Il a fallu faire des choix. Souhaitant encore profiter de la mer, nos regards se tournent vers la péninsule d'Applecross, porte d'entrée de l'île de Skye où nous devons ensuite rejoindre des amis pour un court break. Après avoir dépensé notre argent à Ullapool, complètement repus ("ce soir on ne mange pas !"), nous hésitons à ne repartir que le lendemain matin tant la pluie (très fine mais continue) ne veut pas s'arrêter. A 15h, la tente est toujours en place. La pluie semble marquer une pause. C'est le moment de se décider. On plie tout, on pose la tente sur la balustrade le temps de finir de ranger et de préparer l'itinéraire. Il y a toujours un peu de vent. L'extrême légèreté et donc la finesse du tissu de la tente Hornet de chez Nemo fait qu'elle sèche très rapidement. Clairement, c'est un atout incroyable dans ces conditions car remonter le soir une tente mouillée est sans doute un des pires inconforts. A 16h, nous partons. Nous avons des kilomètres à faire et rejoindre le village paumé de Shieldaig nous paraît improbable. Nous verrons bien. Très vite, un ouvrier du port s'arrête et peut nous déposer à une intersection de routes à cinquante kilomètres de là. La chance ! Par contre, on n'est pas sûr d'y arriver entier. Il conduit tambour battant, double dès que possible. Je regarde sur le GPS : 127 ; 132 km/h... sur une route départementale !! En une demi-heure, on est rendus ! Deux auto-stop plus tard, nous voici à Shieldaig. Sans tarder, on se met en route. La forêt est remplie de chanterelles mais on ne peut pas se permettre de se charger car le lendemain annonce une grosse journée. On trouve un emplacement idéal pour la tente. Première soirée avec les midges. Heureusement, on n'avait pas prévu de manger ce soir.

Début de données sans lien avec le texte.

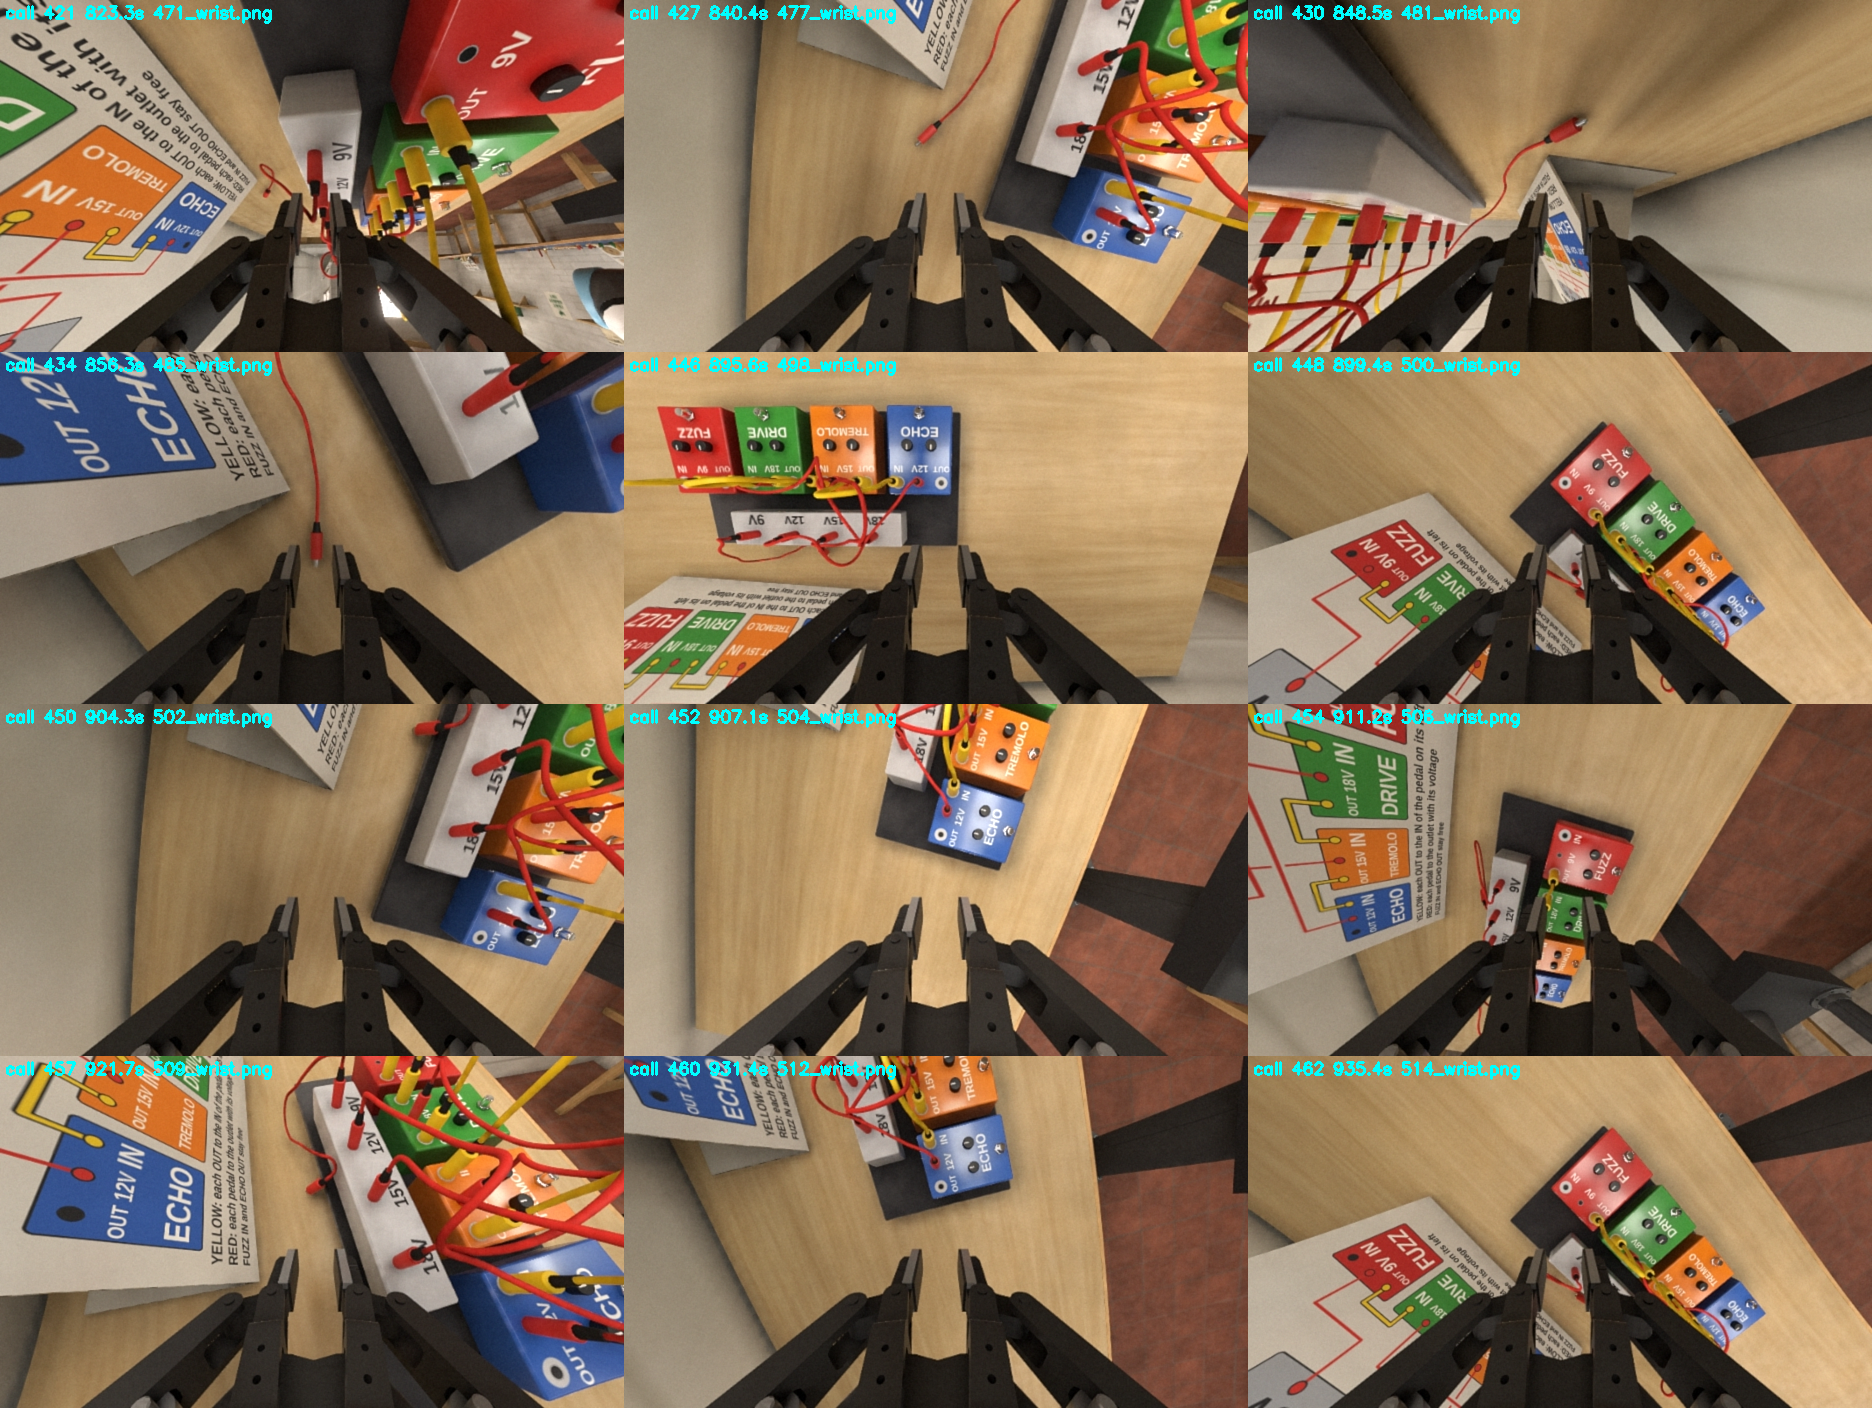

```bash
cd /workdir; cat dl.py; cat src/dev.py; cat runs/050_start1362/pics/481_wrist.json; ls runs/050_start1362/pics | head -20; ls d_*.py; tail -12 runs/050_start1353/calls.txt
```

Le deuxième jour, départ sous la grisaille. Le sentier, avenant au départ, devient vite trempé. Cette fois, je n'y échappe pas. C'est assez chaotique et je n'ai pas du tout envie de le faire en sandales. De toutes façons, il est trop tard. De l'autre côté de la montagne, après quinze kilomètres de marche, tout change : large sentier sec, soleil. Tout sèche au moment de la pause méridienne. Applecross ne déçoit pas. Ce mini port est vraiment chouette et nous profitons du soleil. La petite route retrouvée redevient sentier pour les derniers kilomètres nous menant à la bothy Uags. Splendide soirée, en compagnie de quatre autres personnes qui nous offrent bière et repas. Ils sont tous venus ici en petit bateau, à voile ou à moteur. L'un d'eux, un écossais engagé contre le saumon d'élevage, nous explique les conditions de cette pratique. A dégoûter d'en poursuivre sa consommation, qu'il soit écossais ou norvégien. En parallèle, il nous explique que le sentier que nous convoitons le lendemain n'est vraiment pas marqué et que la fin est compliquée avec une carrière difficile à traverser en raisons de grillages. Pourtant, le sentier existe sur Opentopomap. Nous gardons le cap.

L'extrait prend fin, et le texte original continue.